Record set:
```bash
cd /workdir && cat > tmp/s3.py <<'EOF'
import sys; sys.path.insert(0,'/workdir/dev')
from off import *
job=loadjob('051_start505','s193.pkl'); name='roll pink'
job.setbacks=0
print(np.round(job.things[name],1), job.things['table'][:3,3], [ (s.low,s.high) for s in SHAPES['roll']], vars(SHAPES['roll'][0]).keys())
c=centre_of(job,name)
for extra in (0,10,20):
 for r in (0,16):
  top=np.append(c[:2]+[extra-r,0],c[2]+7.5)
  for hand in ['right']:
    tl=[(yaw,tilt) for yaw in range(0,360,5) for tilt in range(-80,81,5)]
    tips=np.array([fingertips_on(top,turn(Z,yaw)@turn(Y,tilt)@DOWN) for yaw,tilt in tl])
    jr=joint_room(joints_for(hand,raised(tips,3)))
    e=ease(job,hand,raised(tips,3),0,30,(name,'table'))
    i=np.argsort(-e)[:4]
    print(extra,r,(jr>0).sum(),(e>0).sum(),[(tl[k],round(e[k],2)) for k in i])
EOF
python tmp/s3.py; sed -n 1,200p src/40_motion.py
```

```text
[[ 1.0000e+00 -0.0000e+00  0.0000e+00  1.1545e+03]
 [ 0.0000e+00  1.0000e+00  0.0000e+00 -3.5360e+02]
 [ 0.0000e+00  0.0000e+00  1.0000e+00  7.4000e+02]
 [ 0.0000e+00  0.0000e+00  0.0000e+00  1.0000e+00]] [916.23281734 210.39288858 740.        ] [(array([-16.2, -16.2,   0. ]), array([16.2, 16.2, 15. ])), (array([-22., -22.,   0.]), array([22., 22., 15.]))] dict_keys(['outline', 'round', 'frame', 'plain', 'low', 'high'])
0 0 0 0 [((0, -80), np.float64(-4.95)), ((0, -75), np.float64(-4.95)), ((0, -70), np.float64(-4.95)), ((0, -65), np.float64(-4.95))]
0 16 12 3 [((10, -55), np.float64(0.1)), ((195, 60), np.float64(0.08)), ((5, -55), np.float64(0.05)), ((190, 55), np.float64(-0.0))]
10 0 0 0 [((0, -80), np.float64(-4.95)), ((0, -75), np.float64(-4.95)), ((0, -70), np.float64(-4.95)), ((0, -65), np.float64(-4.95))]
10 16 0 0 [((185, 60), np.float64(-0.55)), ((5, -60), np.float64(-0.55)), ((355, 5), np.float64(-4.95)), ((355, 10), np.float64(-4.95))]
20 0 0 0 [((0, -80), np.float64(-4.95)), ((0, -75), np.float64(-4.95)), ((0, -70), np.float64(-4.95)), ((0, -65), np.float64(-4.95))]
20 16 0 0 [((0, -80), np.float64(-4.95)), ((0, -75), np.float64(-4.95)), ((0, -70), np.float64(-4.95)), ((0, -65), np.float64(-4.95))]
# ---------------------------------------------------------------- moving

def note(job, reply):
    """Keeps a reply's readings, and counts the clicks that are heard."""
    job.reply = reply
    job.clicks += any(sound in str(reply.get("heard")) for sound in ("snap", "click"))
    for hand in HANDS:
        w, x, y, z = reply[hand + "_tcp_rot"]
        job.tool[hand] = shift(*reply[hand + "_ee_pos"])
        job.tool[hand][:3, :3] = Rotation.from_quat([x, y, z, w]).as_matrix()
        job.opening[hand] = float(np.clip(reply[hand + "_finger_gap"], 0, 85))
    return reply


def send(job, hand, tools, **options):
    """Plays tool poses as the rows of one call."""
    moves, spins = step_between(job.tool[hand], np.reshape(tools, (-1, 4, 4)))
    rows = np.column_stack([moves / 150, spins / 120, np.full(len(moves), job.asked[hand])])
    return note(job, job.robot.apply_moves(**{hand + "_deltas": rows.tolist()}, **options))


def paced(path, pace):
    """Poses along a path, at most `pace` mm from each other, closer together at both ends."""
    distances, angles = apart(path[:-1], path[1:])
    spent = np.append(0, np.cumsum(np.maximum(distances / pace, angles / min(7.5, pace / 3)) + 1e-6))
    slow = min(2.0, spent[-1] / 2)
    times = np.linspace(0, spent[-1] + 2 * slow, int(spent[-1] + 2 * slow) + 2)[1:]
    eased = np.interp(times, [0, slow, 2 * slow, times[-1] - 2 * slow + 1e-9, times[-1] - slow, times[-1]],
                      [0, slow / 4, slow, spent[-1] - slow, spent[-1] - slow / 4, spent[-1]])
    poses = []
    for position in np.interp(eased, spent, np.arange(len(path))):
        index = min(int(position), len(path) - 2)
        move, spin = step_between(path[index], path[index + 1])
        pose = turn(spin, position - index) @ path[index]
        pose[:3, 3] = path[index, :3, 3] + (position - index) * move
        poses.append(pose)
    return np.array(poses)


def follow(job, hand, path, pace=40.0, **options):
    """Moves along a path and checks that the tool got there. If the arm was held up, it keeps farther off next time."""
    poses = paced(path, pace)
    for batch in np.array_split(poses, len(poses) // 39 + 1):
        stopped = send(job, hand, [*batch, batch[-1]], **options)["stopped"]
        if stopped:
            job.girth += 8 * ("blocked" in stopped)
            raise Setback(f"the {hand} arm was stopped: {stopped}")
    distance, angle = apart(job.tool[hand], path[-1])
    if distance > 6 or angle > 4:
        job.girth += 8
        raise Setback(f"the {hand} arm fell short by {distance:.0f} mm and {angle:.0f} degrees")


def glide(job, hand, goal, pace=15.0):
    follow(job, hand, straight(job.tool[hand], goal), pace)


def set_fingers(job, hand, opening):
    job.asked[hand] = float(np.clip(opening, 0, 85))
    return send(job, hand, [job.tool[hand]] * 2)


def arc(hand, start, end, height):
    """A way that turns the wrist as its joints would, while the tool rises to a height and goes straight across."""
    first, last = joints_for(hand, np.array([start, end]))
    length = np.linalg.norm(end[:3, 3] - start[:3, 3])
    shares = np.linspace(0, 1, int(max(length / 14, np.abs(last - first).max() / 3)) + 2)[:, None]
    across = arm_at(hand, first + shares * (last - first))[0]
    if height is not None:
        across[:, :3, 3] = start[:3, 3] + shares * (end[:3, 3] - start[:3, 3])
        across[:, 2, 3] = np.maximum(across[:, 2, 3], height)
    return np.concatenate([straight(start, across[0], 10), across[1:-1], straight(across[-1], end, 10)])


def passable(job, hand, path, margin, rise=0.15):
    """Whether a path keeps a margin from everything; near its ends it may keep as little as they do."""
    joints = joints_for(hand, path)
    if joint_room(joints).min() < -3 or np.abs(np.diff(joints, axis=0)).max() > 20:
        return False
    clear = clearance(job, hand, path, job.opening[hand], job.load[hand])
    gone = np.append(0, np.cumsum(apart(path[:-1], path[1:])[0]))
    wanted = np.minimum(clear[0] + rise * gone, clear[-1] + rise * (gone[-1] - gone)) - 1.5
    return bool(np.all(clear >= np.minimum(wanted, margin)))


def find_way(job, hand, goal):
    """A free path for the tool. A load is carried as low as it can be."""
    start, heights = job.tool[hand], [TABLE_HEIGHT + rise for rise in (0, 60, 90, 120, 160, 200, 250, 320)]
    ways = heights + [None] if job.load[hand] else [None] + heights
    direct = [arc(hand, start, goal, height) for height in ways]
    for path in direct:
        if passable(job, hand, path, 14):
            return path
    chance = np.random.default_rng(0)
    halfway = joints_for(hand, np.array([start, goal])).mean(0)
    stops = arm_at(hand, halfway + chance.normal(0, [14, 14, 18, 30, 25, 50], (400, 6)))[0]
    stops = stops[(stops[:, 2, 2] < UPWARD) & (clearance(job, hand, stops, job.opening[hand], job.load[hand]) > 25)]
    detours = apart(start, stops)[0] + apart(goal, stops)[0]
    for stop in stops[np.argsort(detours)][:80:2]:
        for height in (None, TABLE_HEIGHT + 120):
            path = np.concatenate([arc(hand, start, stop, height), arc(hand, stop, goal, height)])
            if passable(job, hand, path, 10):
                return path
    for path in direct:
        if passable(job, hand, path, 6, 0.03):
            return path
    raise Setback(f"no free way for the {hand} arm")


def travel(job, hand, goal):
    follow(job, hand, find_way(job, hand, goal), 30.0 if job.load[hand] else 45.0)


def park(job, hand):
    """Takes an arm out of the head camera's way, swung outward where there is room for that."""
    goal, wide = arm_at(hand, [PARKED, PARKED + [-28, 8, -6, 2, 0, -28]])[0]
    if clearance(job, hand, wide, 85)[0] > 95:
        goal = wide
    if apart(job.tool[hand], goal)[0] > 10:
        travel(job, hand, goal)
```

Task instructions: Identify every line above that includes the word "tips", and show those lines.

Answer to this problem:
    tips=np.array([fingertips_on(top,turn(Z,yaw)@turn(Y,tilt)@DOWN) for yaw,tilt in tl])
    jr=joint_room(joints_for(hand,raised(tips,3)))
    e=ease(job,hand,raised(tips,3),0,30,(name,'table'))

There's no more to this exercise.